Written by Brendon Anthony, Sara Serra, and Stefano Musacchi, WSU TFREC, Wenatchee, WA. June 2020.

Proper modern management of orchards should include the simplification of canopy architecture, with the efficient use of land area to maximize light interception, while balancing an even distribution of light across the entirety of the canopy. The ultimate goal of a new orchard’s design is to ensure consistent, high yields of premium quality fruit.

Leaf area index (leaf area : ground area) (LAI) and light interception have been demonstrated to relate to photosynthesis, yield and fruit quality. LAI is considered optimal in apple systems around 1.2 – 2.0, while light interception should be maintained around 65 – 75% (Jackson, 1978; Hampson et al., 2002; Robinson et al., 2013). Excessive LAI and light interception levels can negatively impact yield and quality, due to the increase of shaded areas in the canopy.

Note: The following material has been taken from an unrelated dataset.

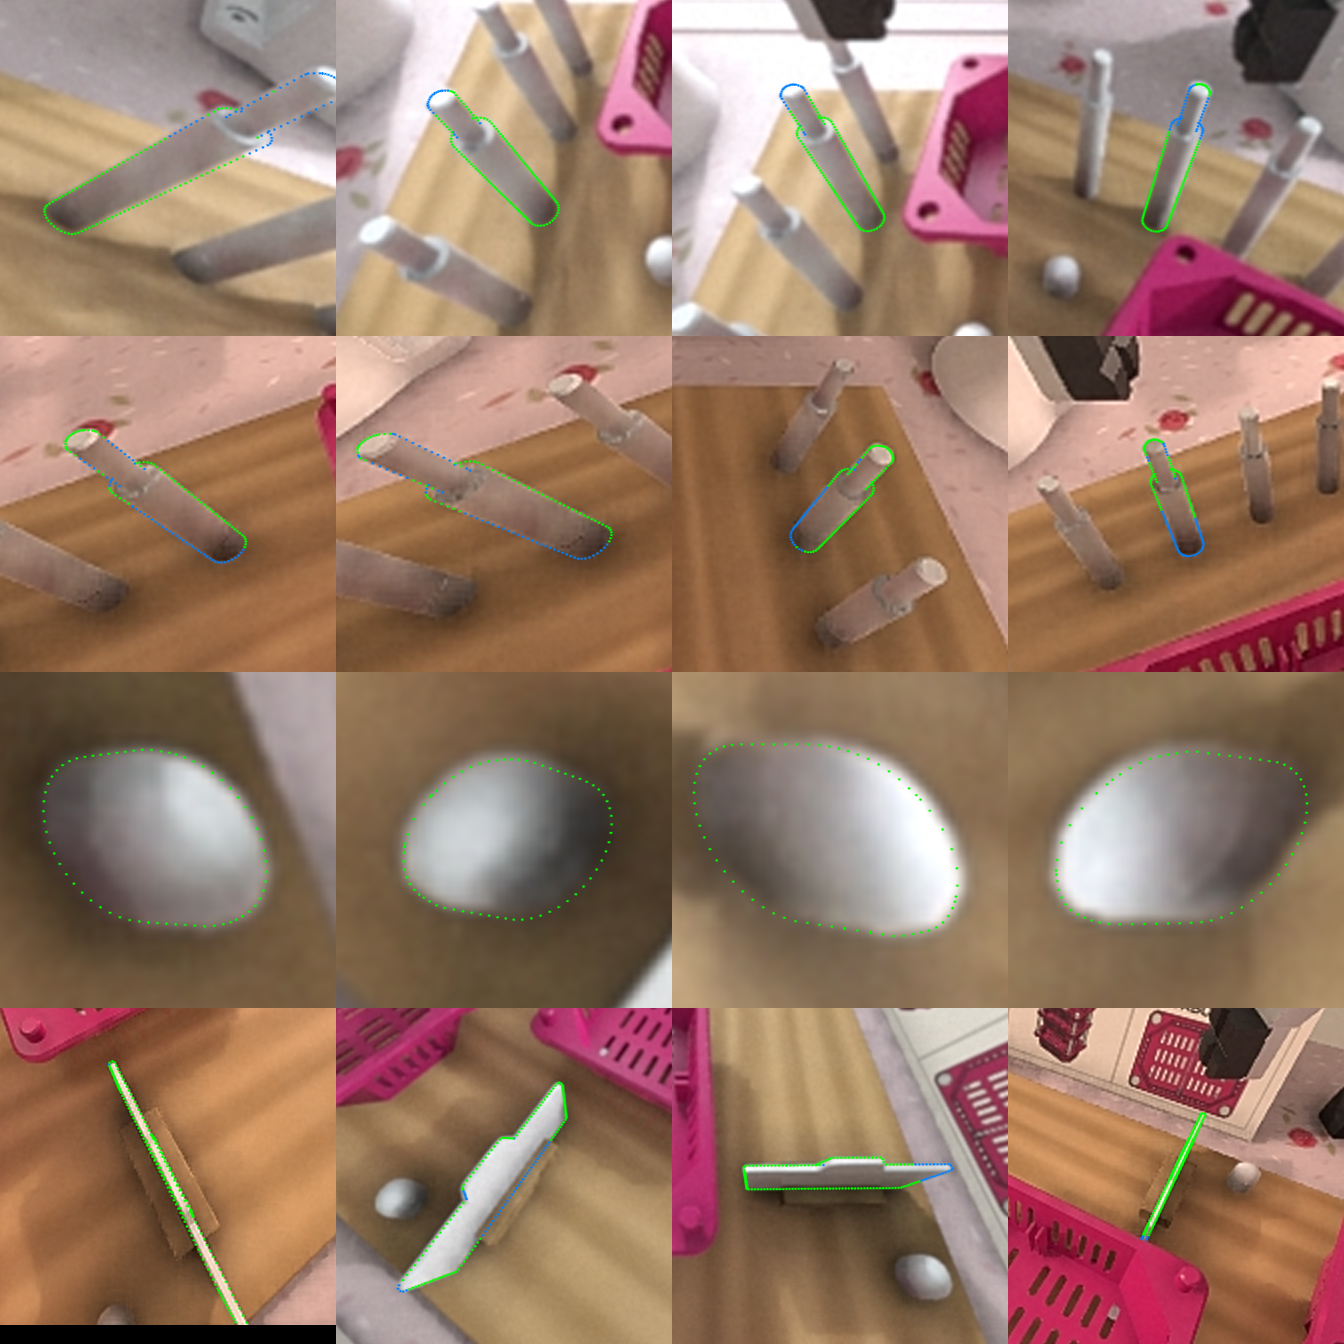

Training systems, rootstock selection and pruning techniques can all influence these parameters as they alter the way the canopy is arranged, controlled for size and/or manipulated. These horticultural selections are critically important for “WA 38,” as it is a vigorous, Type IV (like ‘Granny Smith’), tip-bearing variety that has a tendency to produce “blind wood” (Lespinasse, 1977). A pruning technique, called “click” pruning (Figure 1A), has been demonstrated to ameliorate “blind wood” and shift the tip-bearing tendency of Type IV varieties towards more basal bud production in the branches (Musacchi and Greene, 2017). This helps increase production across the entirety of the canopy and keeps fruits closer to the central leader, thus eliminating “weeping” and exhausted branches that may bend excessively due to the weight of fruit set on terminal buds.

A trial assessing different training systems, rootstocks and pruning techniques was conducted from 2016 to 2017 (fourth and fifth leaf) in a “WA38” orchard planted near Wenatchee, WA in 2013. The training systems assessed were Spindle (3’ x 10’ ≈ 1,500 trees/acre) and V (1.5’ x 10’ ≈ 3,000 trees/acre), the rootstocks were M9-Nic29 (Nic29) and Geneva41^® (G41), and the pruning techniques were “click” and bending. The “click” pruning entailed simplifying branches and heading back on one-year-old shoots to 5–10 cm stubs (Figure 1B). Bending consisted of the removal of upright shoots and manipulating branches below 90 degrees to induce flowering by reducing vegetative vigor imposed by acute crotch angles (Figure 1C). The trial evaluated how these horticultural selections impacted LAI, light interception, yield and bienniality.

Three images depicting where the new shoots emerge — **Figure 1. (A & B)** Pictures depict the “click” pruning method of shortening one-year-old wood and heading shoots with crotch angles around 45-degrees. This helps inhibit terminal fruiting, which bends the branch below 90-degrees and exhausts it. The “click” pruning in (A) and (B) also demonstrate the reduction of “blind wood” on the branches with a high incidence of flower buds across the totality of the branches. Whereas, the “bending” method **(C)** demonstrates the onset of “blind wood” (orange arrows) toward the basal portion of the shoots. Note that without the “click” pruning in **(C)**, only the terminal tip flowers are predominantly present, as little lateral bud swelling has been stimulated.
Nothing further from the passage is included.